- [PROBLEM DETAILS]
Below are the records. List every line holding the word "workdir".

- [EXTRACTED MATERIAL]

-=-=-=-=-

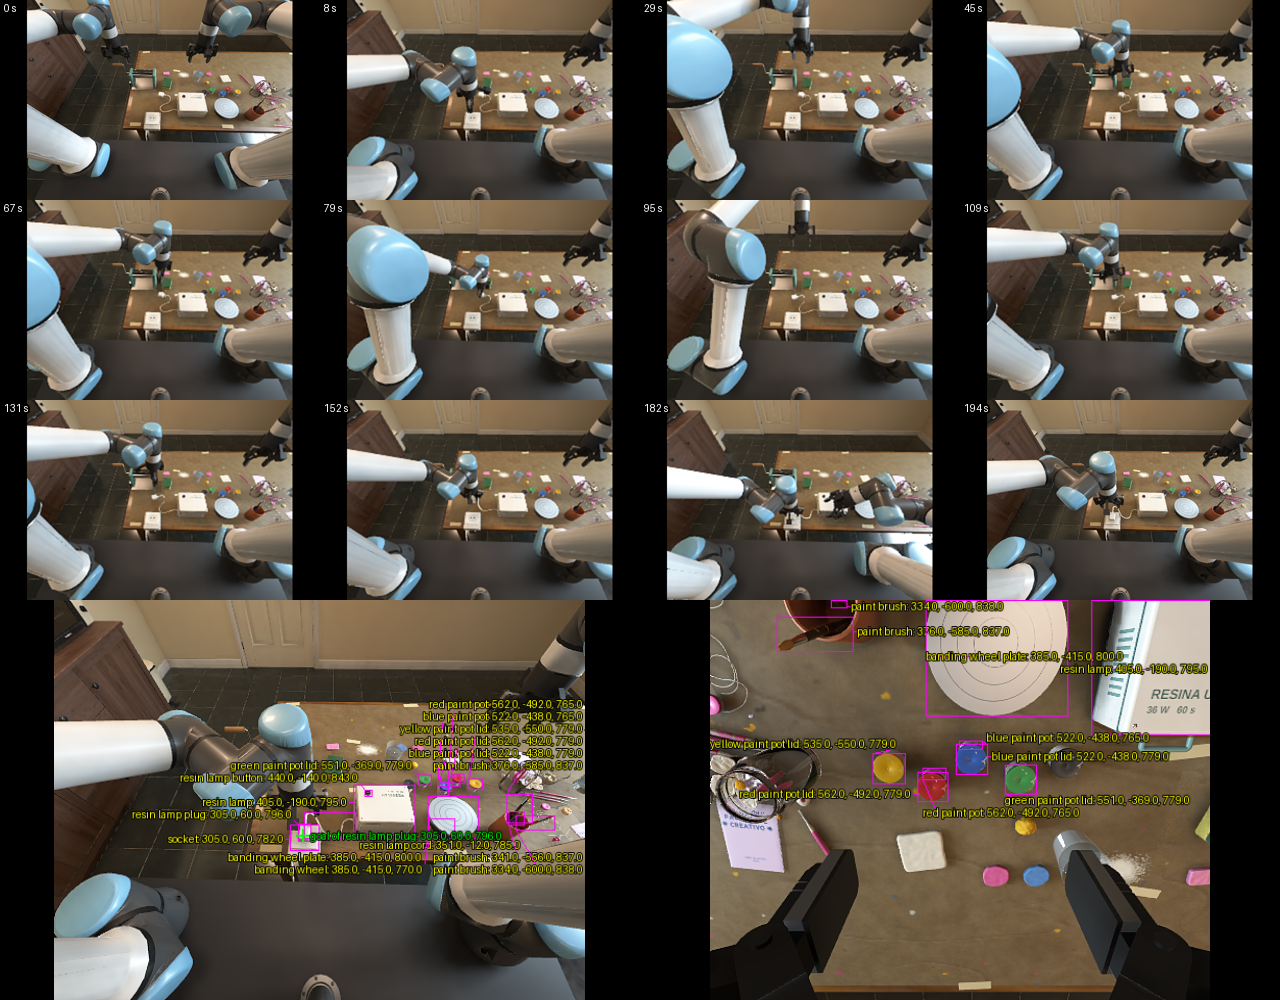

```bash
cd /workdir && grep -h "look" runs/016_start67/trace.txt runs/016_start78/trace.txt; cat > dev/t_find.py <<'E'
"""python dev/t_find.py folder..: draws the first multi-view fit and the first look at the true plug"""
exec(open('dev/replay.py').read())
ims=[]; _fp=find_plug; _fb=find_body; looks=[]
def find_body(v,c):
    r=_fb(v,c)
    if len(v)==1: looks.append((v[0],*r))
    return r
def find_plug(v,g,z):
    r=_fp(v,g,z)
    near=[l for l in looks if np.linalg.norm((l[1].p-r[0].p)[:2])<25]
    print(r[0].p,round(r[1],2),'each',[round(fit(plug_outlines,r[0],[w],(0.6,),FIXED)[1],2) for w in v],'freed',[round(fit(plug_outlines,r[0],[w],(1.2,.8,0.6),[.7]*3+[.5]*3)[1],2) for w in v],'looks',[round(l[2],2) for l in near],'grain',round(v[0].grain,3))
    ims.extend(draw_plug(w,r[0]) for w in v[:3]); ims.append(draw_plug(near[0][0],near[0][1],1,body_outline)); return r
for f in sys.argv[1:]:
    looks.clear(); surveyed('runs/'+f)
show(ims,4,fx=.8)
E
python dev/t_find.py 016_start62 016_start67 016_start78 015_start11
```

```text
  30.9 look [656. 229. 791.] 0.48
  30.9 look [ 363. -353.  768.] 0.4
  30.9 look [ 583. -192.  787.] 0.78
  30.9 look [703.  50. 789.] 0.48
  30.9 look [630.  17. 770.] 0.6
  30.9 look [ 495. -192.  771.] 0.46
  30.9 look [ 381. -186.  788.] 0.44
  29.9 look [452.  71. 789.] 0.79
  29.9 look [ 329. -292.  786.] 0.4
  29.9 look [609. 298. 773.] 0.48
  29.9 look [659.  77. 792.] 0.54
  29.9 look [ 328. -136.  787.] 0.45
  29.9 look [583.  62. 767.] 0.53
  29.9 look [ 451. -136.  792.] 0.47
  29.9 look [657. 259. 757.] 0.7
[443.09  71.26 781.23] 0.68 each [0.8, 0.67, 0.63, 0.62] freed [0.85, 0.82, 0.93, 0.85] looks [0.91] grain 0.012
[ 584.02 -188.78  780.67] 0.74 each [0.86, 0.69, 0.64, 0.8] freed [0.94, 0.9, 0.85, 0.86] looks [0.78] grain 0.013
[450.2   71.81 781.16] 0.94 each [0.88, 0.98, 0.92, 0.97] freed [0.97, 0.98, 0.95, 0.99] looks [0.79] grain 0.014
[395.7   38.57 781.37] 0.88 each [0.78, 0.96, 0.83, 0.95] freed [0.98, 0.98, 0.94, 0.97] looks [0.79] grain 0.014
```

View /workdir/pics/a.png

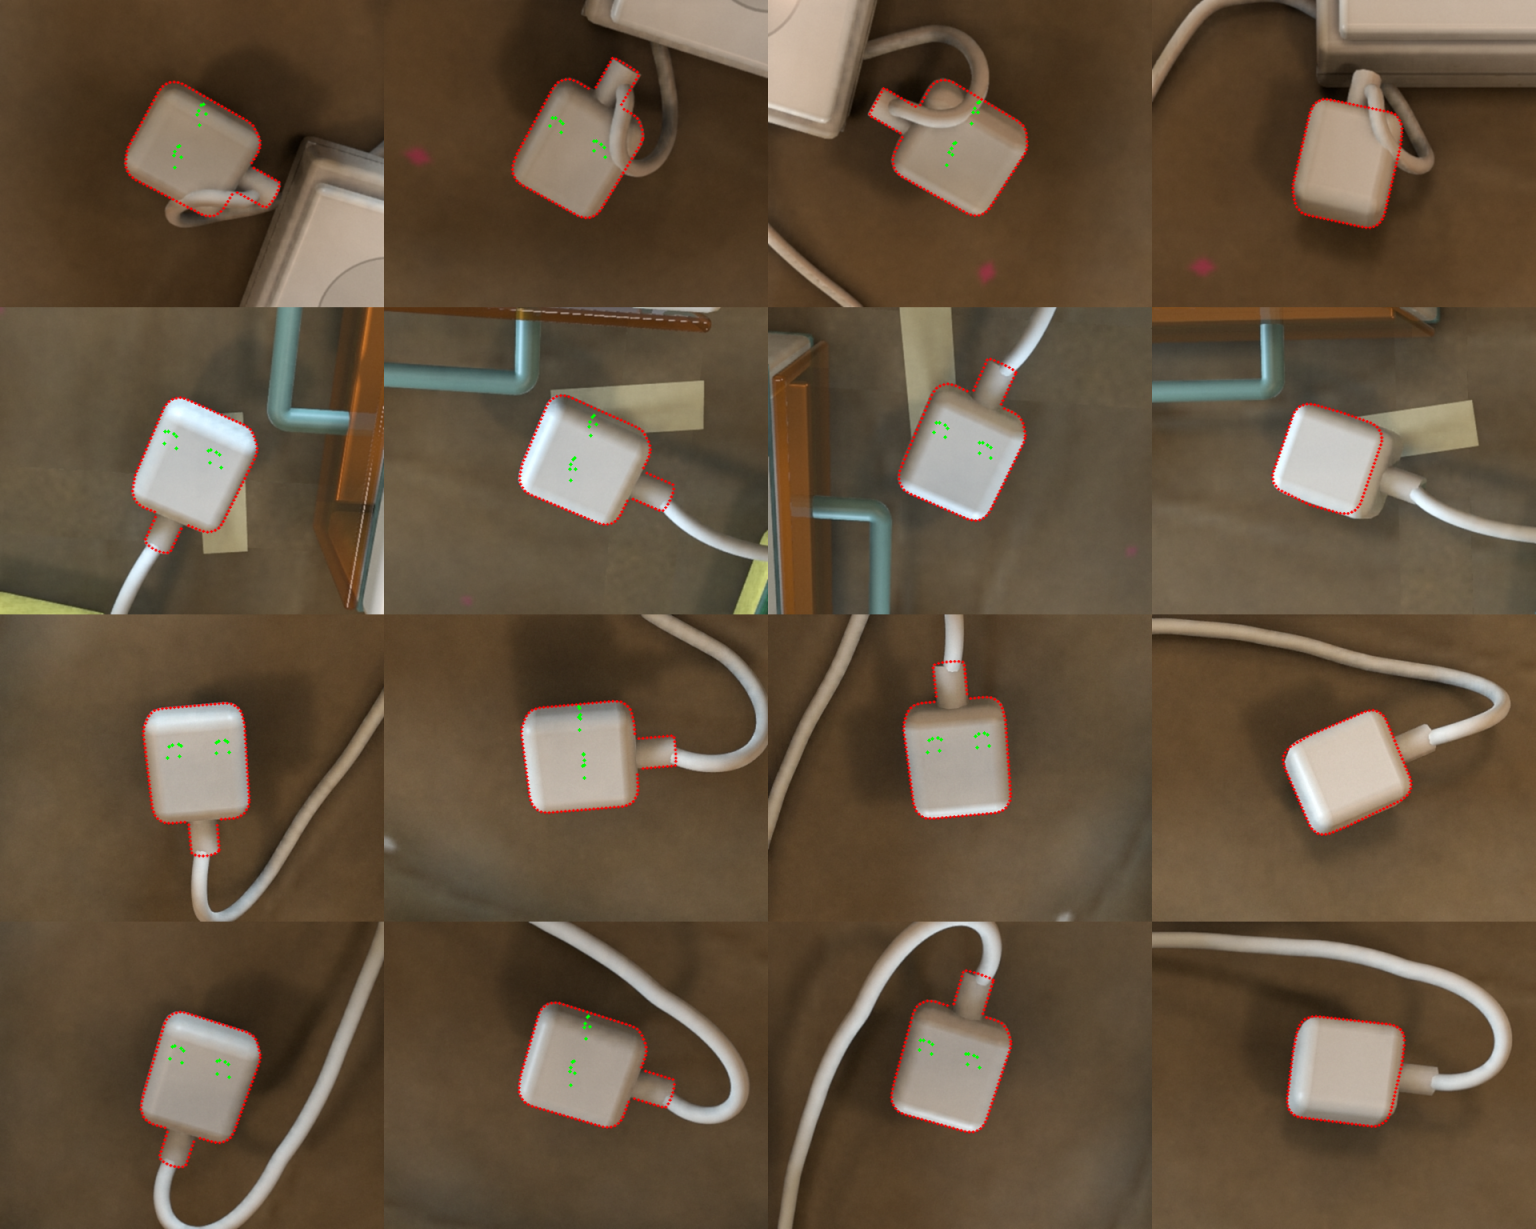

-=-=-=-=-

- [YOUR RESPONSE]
cd /workdir && grep -h "look" runs/016_start67/trace.txt runs/016_start78/trace.txt; cat > dev/t_find.py <<'E'
View /workdir/pics/a.png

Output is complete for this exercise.